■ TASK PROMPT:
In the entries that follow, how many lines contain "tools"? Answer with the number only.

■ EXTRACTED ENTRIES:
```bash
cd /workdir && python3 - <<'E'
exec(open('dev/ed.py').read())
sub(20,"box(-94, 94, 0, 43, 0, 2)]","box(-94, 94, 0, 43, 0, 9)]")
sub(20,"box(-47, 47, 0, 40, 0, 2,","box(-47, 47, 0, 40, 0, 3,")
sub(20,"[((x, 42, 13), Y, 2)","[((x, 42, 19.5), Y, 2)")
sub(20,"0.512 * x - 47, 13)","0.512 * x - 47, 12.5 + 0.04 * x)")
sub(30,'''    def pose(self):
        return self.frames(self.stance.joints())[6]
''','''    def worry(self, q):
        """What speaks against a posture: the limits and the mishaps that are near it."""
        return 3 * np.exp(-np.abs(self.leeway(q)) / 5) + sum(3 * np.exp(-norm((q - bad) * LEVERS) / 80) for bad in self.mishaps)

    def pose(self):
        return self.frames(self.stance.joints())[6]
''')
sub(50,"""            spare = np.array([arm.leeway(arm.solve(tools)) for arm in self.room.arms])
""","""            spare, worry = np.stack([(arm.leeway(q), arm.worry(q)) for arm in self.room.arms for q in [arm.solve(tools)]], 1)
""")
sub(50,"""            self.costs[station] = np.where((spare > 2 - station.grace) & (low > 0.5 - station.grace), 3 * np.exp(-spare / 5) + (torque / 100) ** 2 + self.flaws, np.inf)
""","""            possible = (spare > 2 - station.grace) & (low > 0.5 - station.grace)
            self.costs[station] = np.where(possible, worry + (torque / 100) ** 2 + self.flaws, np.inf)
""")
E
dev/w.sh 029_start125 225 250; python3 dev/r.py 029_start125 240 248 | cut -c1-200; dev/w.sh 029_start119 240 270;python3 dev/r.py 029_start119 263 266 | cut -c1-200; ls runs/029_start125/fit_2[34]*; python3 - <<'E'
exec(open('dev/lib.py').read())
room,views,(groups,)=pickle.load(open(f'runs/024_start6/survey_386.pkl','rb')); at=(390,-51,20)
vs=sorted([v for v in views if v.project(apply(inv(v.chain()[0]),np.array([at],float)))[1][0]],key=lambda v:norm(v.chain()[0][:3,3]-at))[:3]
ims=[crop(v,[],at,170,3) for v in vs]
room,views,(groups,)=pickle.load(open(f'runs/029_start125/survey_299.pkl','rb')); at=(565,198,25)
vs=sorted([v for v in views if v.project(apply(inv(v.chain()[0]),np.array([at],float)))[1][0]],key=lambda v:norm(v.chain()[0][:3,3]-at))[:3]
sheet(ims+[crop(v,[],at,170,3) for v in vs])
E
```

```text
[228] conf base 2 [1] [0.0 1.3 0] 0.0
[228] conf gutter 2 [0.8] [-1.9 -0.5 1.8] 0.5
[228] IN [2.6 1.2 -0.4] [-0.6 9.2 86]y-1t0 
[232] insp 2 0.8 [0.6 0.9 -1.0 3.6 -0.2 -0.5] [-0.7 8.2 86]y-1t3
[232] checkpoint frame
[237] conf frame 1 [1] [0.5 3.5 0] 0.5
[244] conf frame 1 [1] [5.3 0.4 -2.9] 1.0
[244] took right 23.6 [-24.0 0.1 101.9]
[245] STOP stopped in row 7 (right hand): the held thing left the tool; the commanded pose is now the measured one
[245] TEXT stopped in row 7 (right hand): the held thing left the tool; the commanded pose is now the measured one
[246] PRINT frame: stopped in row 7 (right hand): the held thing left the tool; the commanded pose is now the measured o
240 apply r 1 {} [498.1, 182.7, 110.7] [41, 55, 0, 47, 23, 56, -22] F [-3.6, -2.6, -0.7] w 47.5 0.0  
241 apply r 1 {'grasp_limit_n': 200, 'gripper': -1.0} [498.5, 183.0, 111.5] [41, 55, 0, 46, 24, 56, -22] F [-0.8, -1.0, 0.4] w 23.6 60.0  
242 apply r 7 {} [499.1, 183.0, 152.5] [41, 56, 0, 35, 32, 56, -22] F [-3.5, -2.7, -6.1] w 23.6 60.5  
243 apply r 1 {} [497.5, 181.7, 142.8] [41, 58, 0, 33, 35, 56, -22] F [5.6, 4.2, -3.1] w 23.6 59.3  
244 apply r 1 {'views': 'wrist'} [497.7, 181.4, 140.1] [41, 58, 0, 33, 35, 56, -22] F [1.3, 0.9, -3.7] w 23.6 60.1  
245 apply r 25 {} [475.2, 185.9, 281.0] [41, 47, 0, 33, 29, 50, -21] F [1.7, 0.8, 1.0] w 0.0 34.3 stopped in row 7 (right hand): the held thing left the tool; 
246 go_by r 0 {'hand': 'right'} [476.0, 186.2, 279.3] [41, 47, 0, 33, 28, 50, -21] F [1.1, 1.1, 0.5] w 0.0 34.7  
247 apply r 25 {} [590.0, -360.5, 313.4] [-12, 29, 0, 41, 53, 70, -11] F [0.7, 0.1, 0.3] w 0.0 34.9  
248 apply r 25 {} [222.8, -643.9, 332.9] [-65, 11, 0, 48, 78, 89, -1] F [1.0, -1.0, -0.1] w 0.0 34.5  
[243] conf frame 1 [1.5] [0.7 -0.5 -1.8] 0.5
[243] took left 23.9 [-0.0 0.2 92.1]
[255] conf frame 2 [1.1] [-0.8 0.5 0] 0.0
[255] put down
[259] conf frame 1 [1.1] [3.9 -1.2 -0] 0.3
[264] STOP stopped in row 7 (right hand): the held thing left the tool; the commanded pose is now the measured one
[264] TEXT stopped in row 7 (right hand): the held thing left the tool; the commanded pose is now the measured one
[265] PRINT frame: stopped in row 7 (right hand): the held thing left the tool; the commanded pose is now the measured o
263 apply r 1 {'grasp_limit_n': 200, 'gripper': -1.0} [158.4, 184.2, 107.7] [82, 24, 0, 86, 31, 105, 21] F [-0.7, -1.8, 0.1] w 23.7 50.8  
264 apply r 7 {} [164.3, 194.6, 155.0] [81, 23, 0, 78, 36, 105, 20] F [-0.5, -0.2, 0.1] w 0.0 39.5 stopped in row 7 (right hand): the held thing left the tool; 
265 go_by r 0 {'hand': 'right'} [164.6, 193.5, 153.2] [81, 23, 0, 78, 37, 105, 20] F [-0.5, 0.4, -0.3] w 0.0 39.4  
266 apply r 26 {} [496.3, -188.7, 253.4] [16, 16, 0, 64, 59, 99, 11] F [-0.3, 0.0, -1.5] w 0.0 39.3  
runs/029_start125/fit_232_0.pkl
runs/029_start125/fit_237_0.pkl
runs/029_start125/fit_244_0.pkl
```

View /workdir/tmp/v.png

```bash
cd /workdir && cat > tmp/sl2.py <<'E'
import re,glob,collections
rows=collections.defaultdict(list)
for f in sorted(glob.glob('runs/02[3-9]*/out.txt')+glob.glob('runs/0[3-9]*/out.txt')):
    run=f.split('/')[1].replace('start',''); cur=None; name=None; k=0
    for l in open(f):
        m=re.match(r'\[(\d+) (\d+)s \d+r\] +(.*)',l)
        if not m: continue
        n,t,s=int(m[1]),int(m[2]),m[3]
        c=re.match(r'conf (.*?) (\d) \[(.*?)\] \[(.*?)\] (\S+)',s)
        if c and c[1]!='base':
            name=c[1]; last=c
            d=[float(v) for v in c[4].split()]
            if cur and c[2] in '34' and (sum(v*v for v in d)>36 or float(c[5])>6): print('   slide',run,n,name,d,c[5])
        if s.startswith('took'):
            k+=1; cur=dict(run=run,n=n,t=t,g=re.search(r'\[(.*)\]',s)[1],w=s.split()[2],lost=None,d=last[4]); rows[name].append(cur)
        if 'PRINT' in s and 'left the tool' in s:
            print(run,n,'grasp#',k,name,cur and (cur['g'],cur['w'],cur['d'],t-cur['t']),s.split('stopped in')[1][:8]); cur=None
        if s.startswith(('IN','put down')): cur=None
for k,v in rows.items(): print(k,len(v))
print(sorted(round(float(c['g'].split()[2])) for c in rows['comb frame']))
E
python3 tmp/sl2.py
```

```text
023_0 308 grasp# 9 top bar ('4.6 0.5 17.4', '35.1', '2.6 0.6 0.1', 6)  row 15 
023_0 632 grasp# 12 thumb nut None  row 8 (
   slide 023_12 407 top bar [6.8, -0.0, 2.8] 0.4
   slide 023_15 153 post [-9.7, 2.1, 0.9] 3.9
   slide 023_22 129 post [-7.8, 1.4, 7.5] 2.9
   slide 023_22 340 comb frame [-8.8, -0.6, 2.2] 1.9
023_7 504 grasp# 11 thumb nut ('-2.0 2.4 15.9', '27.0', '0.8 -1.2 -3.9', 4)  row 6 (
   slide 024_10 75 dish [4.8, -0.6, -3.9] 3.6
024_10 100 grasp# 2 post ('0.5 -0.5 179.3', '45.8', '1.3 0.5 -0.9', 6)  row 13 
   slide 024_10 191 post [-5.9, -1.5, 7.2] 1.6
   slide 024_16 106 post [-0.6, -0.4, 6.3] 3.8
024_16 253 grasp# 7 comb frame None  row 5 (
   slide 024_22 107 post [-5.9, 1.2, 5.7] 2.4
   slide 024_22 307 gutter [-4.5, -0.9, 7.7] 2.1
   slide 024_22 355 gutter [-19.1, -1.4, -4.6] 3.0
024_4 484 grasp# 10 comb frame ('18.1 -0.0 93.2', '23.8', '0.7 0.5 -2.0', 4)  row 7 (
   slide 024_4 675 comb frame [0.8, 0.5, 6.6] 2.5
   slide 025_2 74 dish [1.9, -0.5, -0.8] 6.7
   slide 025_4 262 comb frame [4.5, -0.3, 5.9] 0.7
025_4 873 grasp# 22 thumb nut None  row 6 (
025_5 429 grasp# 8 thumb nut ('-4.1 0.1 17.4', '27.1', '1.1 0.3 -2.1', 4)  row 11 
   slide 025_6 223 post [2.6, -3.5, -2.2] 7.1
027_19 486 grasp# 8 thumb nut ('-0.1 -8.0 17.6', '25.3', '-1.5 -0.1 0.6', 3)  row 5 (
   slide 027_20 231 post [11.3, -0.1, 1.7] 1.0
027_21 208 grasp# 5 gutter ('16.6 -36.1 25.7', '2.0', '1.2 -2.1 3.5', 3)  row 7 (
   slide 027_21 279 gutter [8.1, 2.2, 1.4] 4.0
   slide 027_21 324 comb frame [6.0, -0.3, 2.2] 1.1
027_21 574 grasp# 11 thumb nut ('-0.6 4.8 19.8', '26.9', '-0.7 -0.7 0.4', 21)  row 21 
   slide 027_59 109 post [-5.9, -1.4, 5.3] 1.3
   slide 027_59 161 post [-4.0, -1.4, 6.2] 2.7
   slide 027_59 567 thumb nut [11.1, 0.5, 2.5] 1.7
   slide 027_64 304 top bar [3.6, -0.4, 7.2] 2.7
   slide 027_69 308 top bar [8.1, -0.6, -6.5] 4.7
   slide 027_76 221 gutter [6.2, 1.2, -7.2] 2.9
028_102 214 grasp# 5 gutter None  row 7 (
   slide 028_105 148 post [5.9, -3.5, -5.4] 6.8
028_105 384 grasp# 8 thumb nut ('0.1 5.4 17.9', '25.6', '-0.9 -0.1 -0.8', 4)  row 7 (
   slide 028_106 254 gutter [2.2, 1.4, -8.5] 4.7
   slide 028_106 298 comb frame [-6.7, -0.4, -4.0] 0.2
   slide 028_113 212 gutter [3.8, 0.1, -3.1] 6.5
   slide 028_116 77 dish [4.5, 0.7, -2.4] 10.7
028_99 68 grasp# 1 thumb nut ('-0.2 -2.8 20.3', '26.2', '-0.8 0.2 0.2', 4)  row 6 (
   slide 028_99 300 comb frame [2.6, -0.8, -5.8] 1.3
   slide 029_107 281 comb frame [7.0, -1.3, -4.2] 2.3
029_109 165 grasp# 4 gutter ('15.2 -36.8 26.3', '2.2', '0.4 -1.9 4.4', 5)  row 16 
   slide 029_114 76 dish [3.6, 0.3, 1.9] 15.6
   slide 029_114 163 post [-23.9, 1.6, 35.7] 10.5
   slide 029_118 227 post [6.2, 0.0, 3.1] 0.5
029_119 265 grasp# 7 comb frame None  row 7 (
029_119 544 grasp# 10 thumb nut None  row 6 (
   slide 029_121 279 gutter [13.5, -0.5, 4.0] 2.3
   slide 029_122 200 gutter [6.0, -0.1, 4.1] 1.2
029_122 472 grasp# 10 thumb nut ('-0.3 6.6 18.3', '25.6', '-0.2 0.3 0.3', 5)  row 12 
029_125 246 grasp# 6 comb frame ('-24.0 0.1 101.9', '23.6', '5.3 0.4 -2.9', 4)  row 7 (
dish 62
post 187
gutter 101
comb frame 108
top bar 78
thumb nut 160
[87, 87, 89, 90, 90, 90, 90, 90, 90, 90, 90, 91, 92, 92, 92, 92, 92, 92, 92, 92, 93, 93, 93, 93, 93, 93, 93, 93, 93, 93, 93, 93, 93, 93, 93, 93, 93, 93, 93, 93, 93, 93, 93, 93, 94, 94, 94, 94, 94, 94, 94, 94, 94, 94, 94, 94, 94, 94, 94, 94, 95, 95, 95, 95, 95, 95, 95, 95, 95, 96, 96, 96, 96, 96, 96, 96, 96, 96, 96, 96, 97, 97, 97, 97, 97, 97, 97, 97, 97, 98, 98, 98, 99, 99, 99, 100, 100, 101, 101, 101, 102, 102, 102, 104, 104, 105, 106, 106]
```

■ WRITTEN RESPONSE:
2